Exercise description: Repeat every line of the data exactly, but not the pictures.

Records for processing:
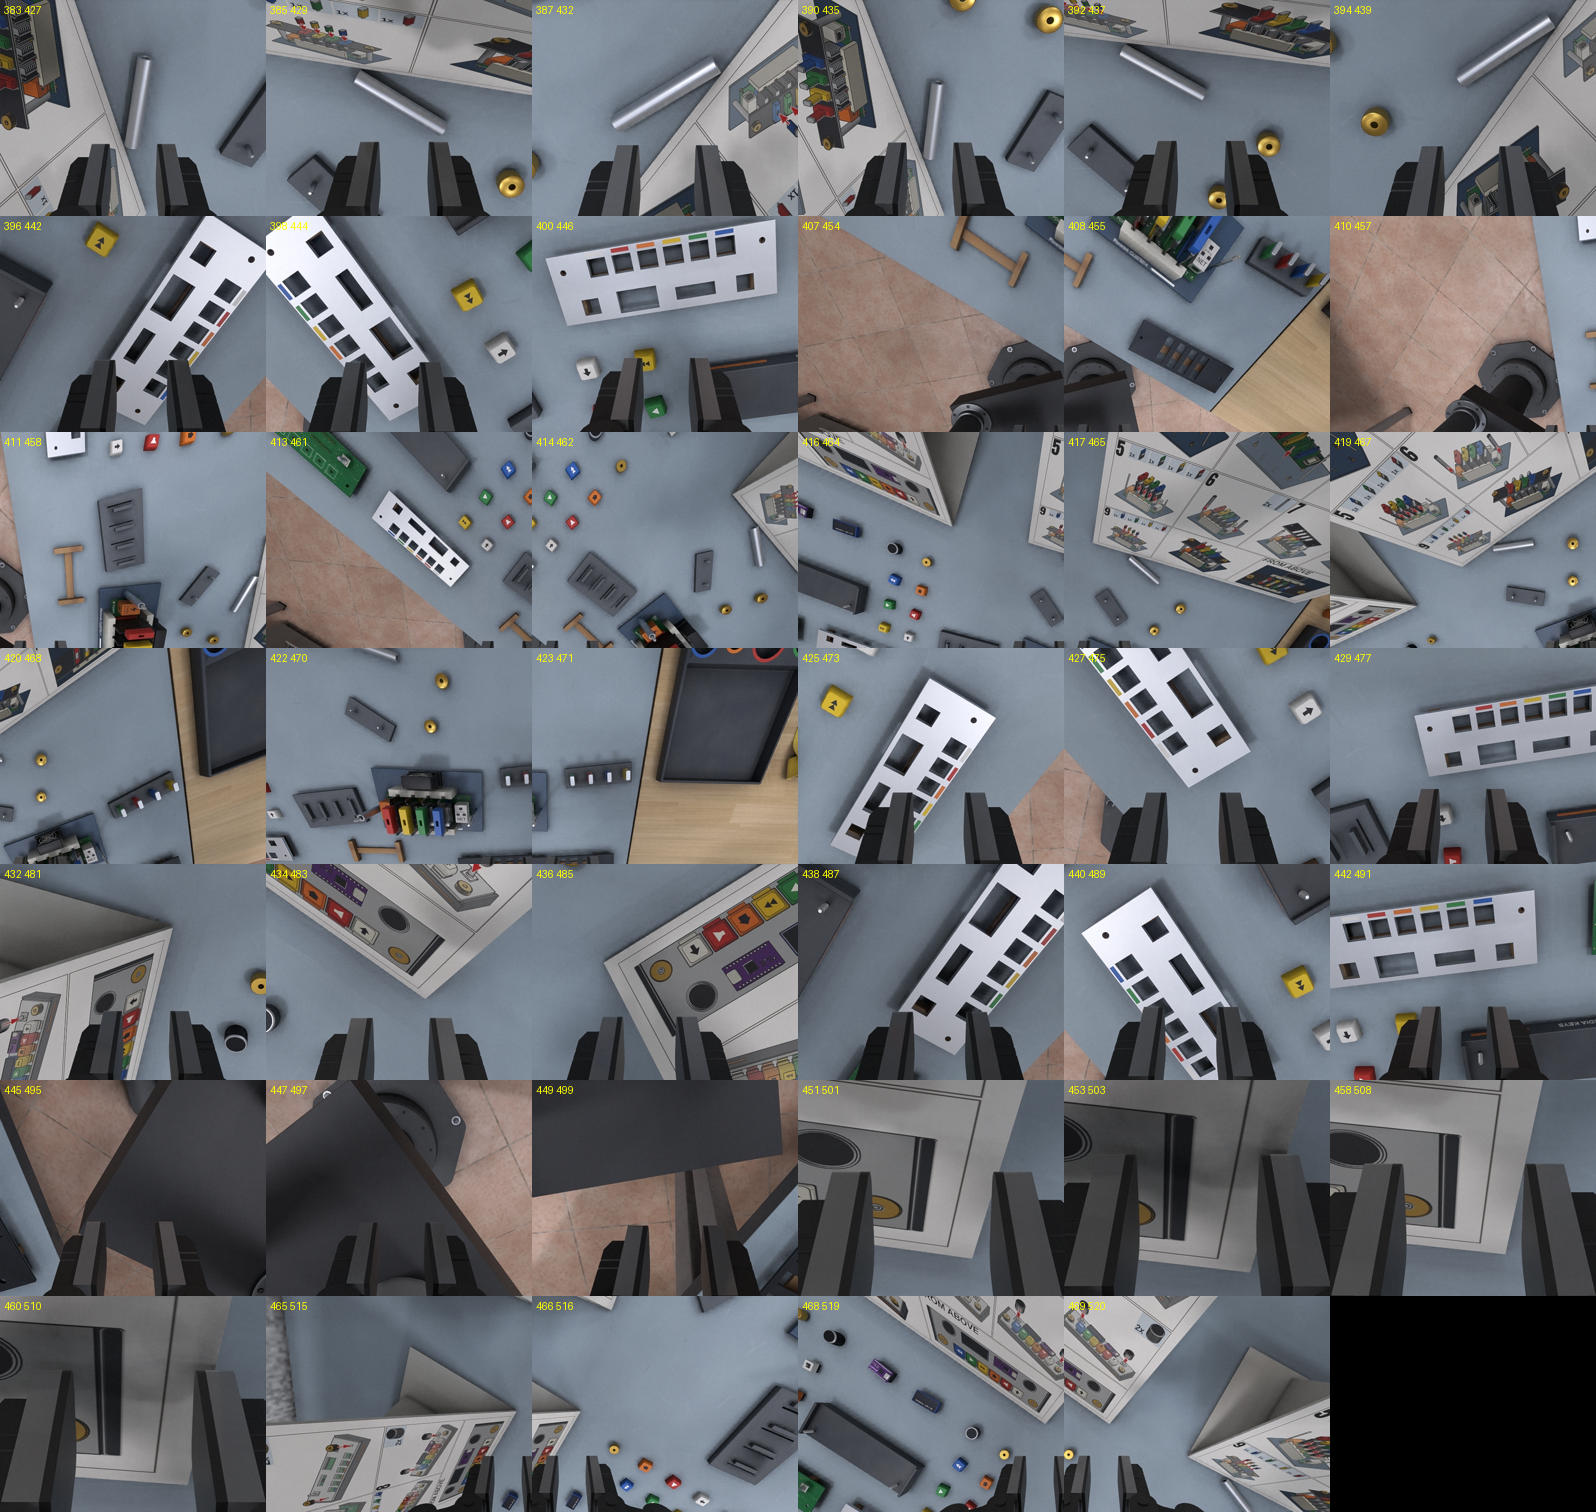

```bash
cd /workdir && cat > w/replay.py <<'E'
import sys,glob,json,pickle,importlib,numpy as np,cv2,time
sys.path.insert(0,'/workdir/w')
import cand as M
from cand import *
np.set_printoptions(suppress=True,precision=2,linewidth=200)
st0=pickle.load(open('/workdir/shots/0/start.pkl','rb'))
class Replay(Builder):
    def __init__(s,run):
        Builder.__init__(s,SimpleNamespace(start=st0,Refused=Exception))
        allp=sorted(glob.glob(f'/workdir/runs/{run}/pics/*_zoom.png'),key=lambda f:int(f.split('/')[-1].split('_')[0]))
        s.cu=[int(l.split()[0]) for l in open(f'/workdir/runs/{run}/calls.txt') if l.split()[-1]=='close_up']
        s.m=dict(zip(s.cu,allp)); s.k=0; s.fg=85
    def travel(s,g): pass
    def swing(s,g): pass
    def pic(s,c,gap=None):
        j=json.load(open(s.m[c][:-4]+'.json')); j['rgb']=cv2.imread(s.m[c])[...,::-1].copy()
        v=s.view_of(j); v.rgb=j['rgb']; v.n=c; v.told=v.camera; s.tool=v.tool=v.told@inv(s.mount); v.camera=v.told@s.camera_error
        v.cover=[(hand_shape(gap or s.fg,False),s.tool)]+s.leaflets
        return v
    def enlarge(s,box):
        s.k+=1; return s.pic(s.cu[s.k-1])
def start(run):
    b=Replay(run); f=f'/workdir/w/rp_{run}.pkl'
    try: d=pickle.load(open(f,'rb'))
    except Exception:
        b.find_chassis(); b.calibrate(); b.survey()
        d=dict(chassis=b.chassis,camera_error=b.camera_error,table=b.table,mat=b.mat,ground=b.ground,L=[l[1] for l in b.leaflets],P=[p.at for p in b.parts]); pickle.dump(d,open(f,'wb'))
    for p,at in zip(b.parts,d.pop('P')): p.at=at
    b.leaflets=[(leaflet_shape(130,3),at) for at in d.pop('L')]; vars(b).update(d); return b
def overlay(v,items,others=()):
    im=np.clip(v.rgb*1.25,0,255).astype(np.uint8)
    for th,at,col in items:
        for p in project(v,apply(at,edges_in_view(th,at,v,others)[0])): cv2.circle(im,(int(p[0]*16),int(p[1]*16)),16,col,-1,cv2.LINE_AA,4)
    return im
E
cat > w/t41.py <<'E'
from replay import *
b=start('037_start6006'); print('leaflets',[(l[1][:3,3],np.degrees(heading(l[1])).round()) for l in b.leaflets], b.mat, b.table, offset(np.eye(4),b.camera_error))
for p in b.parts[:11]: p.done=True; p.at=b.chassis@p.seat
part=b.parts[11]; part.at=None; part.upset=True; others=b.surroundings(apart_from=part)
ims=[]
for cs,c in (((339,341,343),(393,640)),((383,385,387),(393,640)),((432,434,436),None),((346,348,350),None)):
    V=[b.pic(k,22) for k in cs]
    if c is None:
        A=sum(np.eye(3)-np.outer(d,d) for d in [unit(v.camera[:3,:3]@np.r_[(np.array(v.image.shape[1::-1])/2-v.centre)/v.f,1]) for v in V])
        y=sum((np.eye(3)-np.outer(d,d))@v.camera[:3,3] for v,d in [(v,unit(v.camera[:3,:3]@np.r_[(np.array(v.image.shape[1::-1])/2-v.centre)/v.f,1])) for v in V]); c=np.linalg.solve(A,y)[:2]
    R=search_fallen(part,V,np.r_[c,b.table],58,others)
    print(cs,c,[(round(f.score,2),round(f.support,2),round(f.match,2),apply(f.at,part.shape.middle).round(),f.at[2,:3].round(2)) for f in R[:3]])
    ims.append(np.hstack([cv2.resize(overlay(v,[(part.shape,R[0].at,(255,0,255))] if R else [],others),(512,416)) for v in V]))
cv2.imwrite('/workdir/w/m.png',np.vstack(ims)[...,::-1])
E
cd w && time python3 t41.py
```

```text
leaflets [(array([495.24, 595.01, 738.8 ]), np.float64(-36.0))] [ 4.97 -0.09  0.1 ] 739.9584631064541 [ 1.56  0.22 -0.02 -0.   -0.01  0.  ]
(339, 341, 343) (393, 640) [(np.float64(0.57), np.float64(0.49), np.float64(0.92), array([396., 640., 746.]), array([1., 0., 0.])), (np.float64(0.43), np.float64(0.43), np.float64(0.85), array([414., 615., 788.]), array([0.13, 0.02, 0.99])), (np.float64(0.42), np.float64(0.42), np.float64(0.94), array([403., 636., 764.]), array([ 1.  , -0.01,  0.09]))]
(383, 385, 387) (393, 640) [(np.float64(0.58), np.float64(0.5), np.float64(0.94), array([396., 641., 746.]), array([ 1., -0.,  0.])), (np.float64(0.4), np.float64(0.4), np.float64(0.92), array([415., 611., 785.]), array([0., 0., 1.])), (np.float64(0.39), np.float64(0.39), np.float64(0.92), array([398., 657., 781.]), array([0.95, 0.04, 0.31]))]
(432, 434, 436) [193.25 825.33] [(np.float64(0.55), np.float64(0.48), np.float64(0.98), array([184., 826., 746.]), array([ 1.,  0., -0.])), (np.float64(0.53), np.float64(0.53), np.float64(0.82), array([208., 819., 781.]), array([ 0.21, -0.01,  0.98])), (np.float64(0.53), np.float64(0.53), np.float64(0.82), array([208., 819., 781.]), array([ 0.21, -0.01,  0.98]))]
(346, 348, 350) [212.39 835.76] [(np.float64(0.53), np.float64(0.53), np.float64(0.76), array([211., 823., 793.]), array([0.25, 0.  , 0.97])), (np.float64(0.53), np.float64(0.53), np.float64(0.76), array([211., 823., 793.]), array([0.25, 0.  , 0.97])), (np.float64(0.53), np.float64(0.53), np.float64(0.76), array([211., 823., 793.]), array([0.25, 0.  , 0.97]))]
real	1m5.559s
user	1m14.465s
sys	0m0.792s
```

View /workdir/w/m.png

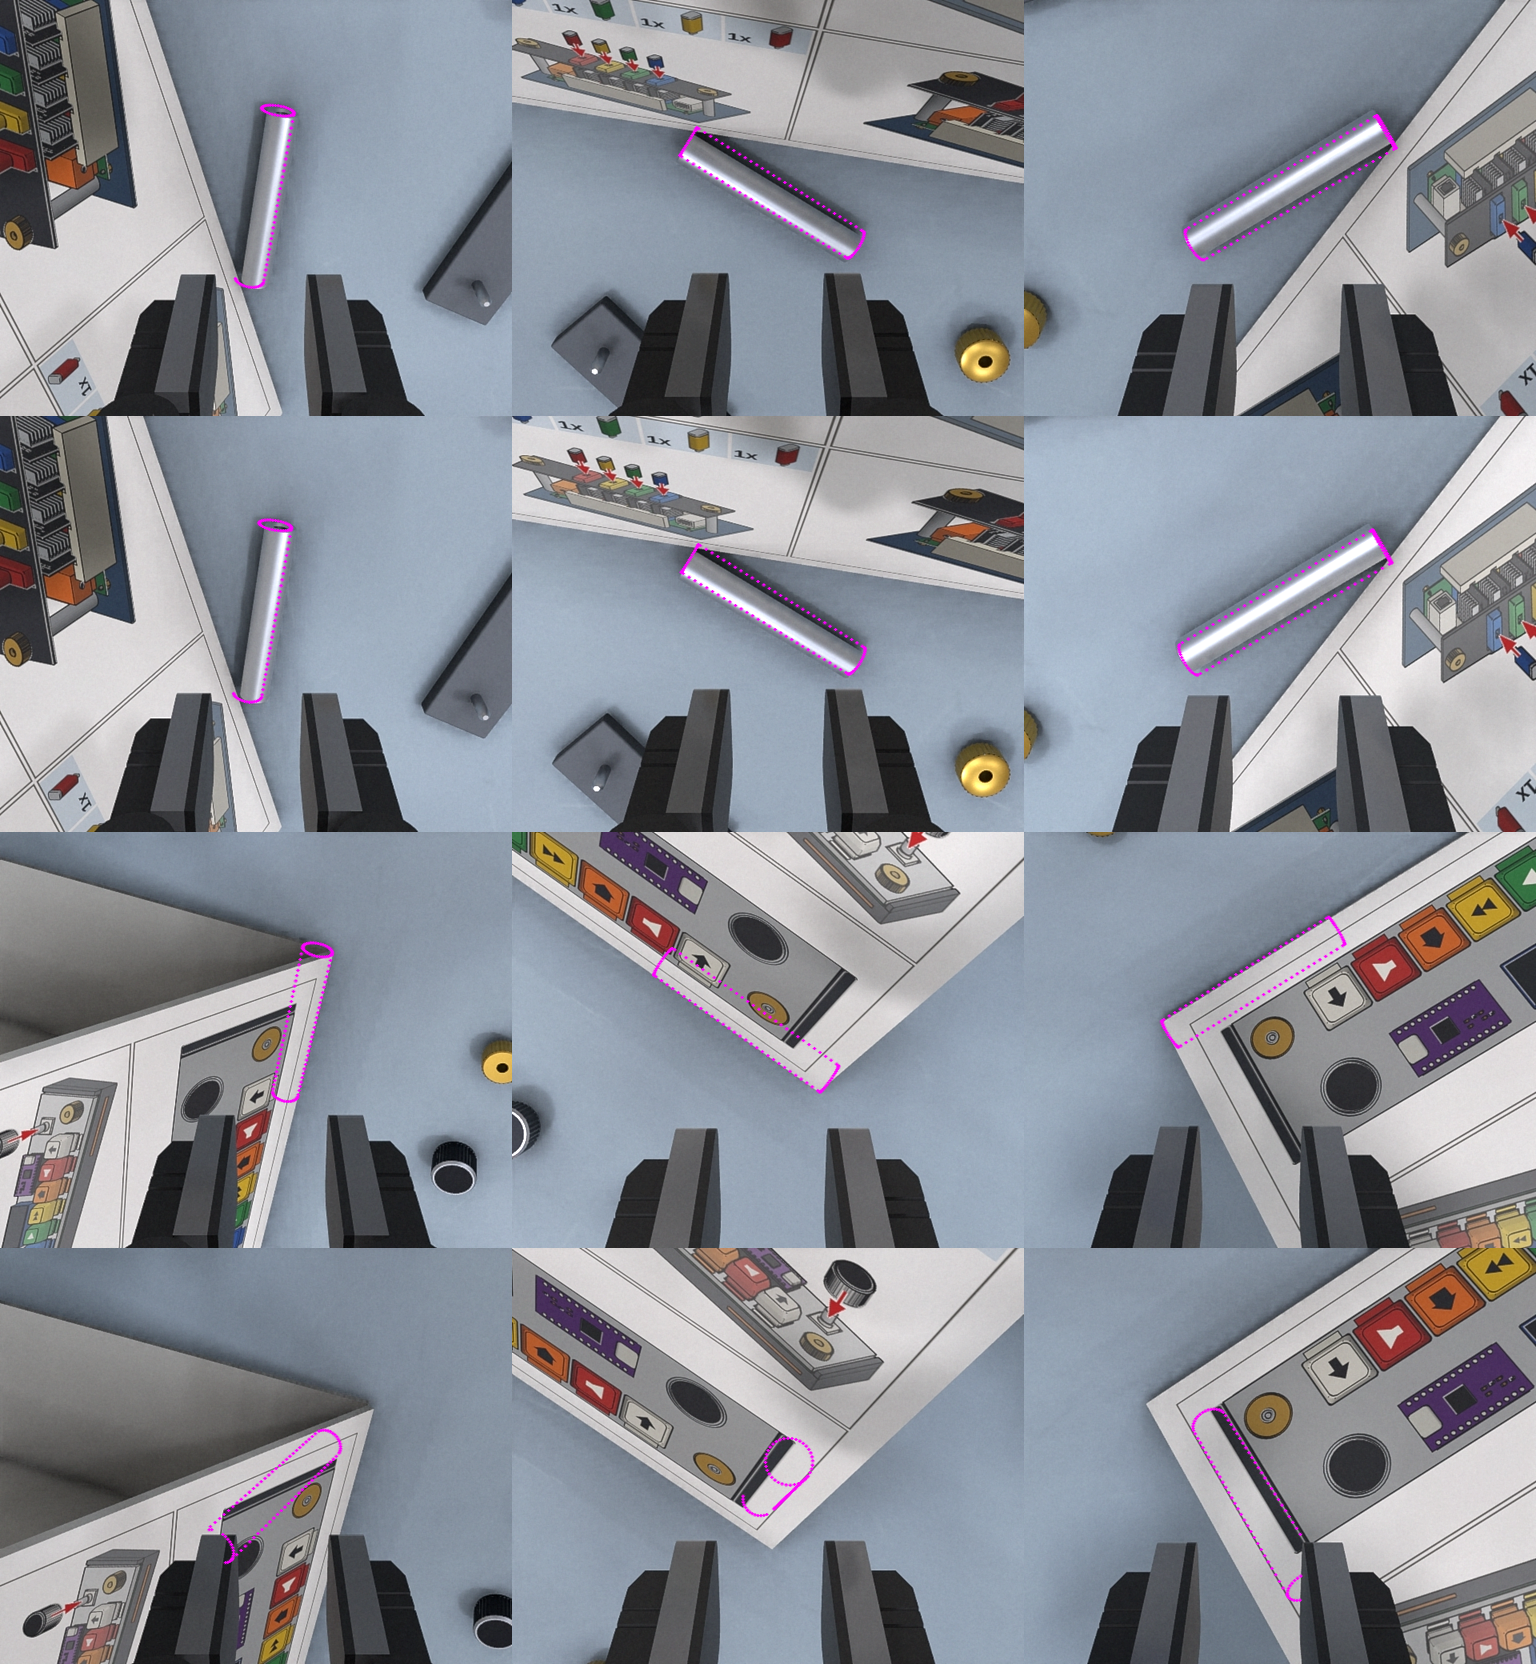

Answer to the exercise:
```bash
cd /workdir && cat > w/replay.py <<'E'
import sys,glob,json,pickle,importlib,numpy as np,cv2,time
sys.path.insert(0,'/workdir/w')
import cand as M
from cand import *
np.set_printoptions(suppress=True,precision=2,linewidth=200)
st0=pickle.load(open('/workdir/shots/0/start.pkl','rb'))
class Replay(Builder):
    def __init__(s,run):
        Builder.__init__(s,SimpleNamespace(start=st0,Refused=Exception))
        allp=sorted(glob.glob(f'/workdir/runs/{run}/pics/*_zoom.png'),key=lambda f:int(f.split('/')[-1].split('_')[0]))
        s.cu=[int(l.split()[0]) for l in open(f'/workdir/runs/{run}/calls.txt') if l.split()[-1]=='close_up']
        s.m=dict(zip(s.cu,allp)); s.k=0; s.fg=85
    def travel(s,g): pass
    def swing(s,g): pass
    def pic(s,c,gap=None):
        j=json.load(open(s.m[c][:-4]+'.json')); j['rgb']=cv2.imread(s.m[c])[...,::-1].copy()
        v=s.view_of(j); v.rgb=j['rgb']; v.n=c; v.told=v.camera; s.tool=v.tool=v.told@inv(s.mount); v.camera=v.told@s.camera_error
        v.cover=[(hand_shape(gap or s.fg,False),s.tool)]+s.leaflets
        return v
    def enlarge(s,box):
        s.k+=1; return s.pic(s.cu[s.k-1])
def start(run):
    b=Replay(run); f=f'/workdir/w/rp_{run}.pkl'
    try: d=pickle.load(open(f,'rb'))
    except Exception:
        b.find_chassis(); b.calibrate(); b.survey()
        d=dict(chassis=b.chassis,camera_error=b.camera_error,table=b.table,mat=b.mat,ground=b.ground,L=[l[1] for l in b.leaflets],P=[p.at for p in b.parts]); pickle.dump(d,open(f,'wb'))
    for p,at in zip(b.parts,d.pop('P')): p.at=at
    b.leaflets=[(leaflet_shape(130,3),at) for at in d.pop('L')]; vars(b).update(d); return b
def overlay(v,items,others=()):
    im=np.clip(v.rgb*1.25,0,255).astype(np.uint8)
    for th,at,col in items:
        for p in project(v,apply(at,edges_in_view(th,at,v,others)[0])): cv2.circle(im,(int(p[0]*16),int(p[1]*16)),16,col,-1,cv2.LINE_AA,4)
    return im
E
cat > w/t41.py <<'E'
from replay import *
b=start('037_start6006'); print('leaflets',[(l[1][:3,3],np.degrees(heading(l[1])).round()) for l in b.leaflets], b.mat, b.table, offset(np.eye(4),b.camera_error))
for p in b.parts[:11]: p.done=True; p.at=b.chassis@p.seat
part=b.parts[11]; part.at=None; part.upset=True; others=b.surroundings(apart_from=part)
ims=[]
for cs,c in (((339,341,343),(393,640)),((383,385,387),(393,640)),((432,434,436),None),((346,348,350),None)):
    V=[b.pic(k,22) for k in cs]
    if c is None:
        A=sum(np.eye(3)-np.outer(d,d) for d in [unit(v.camera[:3,:3]@np.r_[(np.array(v.image.shape[1::-1])/2-v.centre)/v.f,1]) for v in V])
        y=sum((np.eye(3)-np.outer(d,d))@v.camera[:3,3] for v,d in [(v,unit(v.camera[:3,:3]@np.r_[(np.array(v.image.shape[1::-1])/2-v.centre)/v.f,1])) for v in V]); c=np.linalg.solve(A,y)[:2]
    R=search_fallen(part,V,np.r_[c,b.table],58,others)
    print(cs,c,[(round(f.score,2),round(f.support,2),round(f.match,2),apply(f.at,part.shape.middle).round(),f.at[2,:3].round(2)) for f in R[:3]])
    ims.append(np.hstack([cv2.resize(overlay(v,[(part.shape,R[0].at,(255,0,255))] if R else [],others),(512,416)) for v in V]))
cv2.imwrite('/workdir/w/m.png',np.vstack(ims)[...,::-1])
E
cd w && time python3 t41.py
```

```text
leaflets [(array([495.24, 595.01, 738.8 ]), np.float64(-36.0))] [ 4.97 -0.09  0.1 ] 739.9584631064541 [ 1.56  0.22 -0.02 -0.   -0.01  0.  ]
(339, 341, 343) (393, 640) [(np.float64(0.57), np.float64(0.49), np.float64(0.92), array([396., 640., 746.]), array([1., 0., 0.])), (np.float64(0.43), np.float64(0.43), np.float64(0.85), array([414., 615., 788.]), array([0.13, 0.02, 0.99])), (np.float64(0.42), np.float64(0.42), np.float64(0.94), array([403., 636., 764.]), array([ 1.  , -0.01,  0.09]))]
(383, 385, 387) (393, 640) [(np.float64(0.58), np.float64(0.5), np.float64(0.94), array([396., 641., 746.]), array([ 1., -0.,  0.])), (np.float64(0.4), np.float64(0.4), np.float64(0.92), array([415., 611., 785.]), array([0., 0., 1.])), (np.float64(0.39), np.float64(0.39), np.float64(0.92), array([398., 657., 781.]), array([0.95, 0.04, 0.31]))]
(432, 434, 436) [193.25 825.33] [(np.float64(0.55), np.float64(0.48), np.float64(0.98), array([184., 826., 746.]), array([ 1.,  0., -0.])), (np.float64(0.53), np.float64(0.53), np.float64(0.82), array([208., 819., 781.]), array([ 0.21, -0.01,  0.98])), (np.float64(0.53), np.float64(0.53), np.float64(0.82), array([208., 819., 781.]), array([ 0.21, -0.01,  0.98]))]
(346, 348, 350) [212.39 835.76] [(np.float64(0.53), np.float64(0.53), np.float64(0.76), array([211., 823., 793.]), array([0.25, 0.  , 0.97])), (np.float64(0.53), np.float64(0.53), np.float64(0.76), array([211., 823., 793.]), array([0.25, 0.  , 0.97])), (np.float64(0.53), np.float64(0.53), np.float64(0.76), array([211., 823., 793.]), array([0.25, 0.  , 0.97]))]
real	1m5.559s
user	1m14.465s
sys	0m0.792s
```

View /workdir/w/m.png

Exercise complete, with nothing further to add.